Posted on:2011-02-24Degree:Ph.DType:Thesis
University:Yale UniversityCandidate:Du, JiangFull Text:PDF
GTID:2448390002952238Subject:Biology
Abstract/Summary:
With the development of microarray and the more recent next-generation sequencing technologies, researchers in genomics have been able to conduct large-scale and high-throughput experiments on the DNA level in order to investigate the abundance of different gene transcripts in the cell, and also to identify structural variants in individual genomes. The biological data from such experiments are usually signal intensities or sequence contents of DNA fragments, which can be viewed as partially observed samples from a pool of complete objects (e.g. short DNA fragments from a mixture of full-length transcript sequences).

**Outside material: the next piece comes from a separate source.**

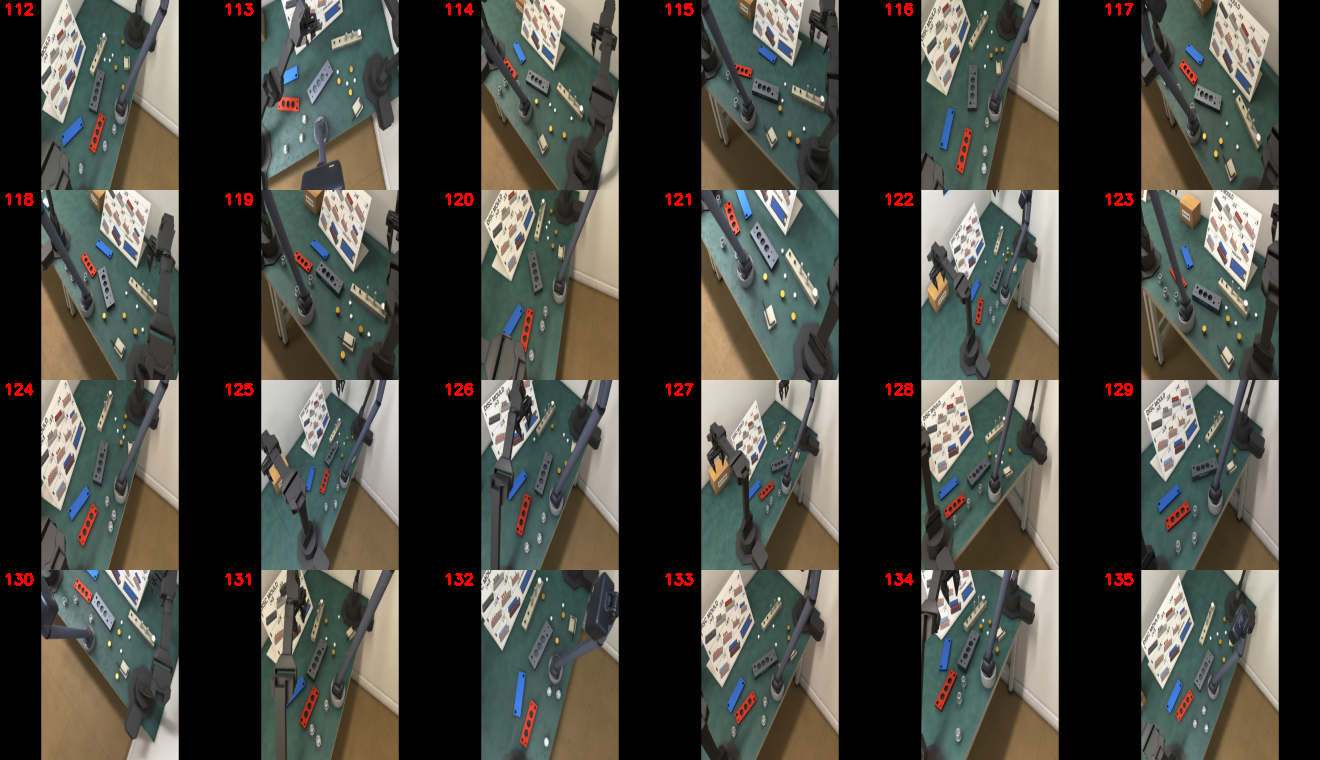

What is more, these partial samples can be obtained via different technologies, each with its own characteristic error rate, sampling bias and per-sample cost. This thesis describes methods for integrated analysis of such samples in different problems, where computational frameworks and solutions are established to quantitatively parameterize statistical models and efficient algorithms are designed to estimate the variance of the method's accuracy. Both simulation and analytical methods are developed to find the optimal low-cost integration of different sampling techniques in each experiment design. The specific problems being considered include 1) systematically selecting unlabeled DNA regions for validation to train a predictive model, 2) integrated analysis of fragmented DNA sequences to estimate the distribution of full-length gene transcripts, and 3) conducting efficient simulations to model the local de novo assembly process in individual genome re-sequencing. A key aspect of some of the above problems is establishing fast algorithms to compute a corresponding Fisher information based measurement for performance estimation.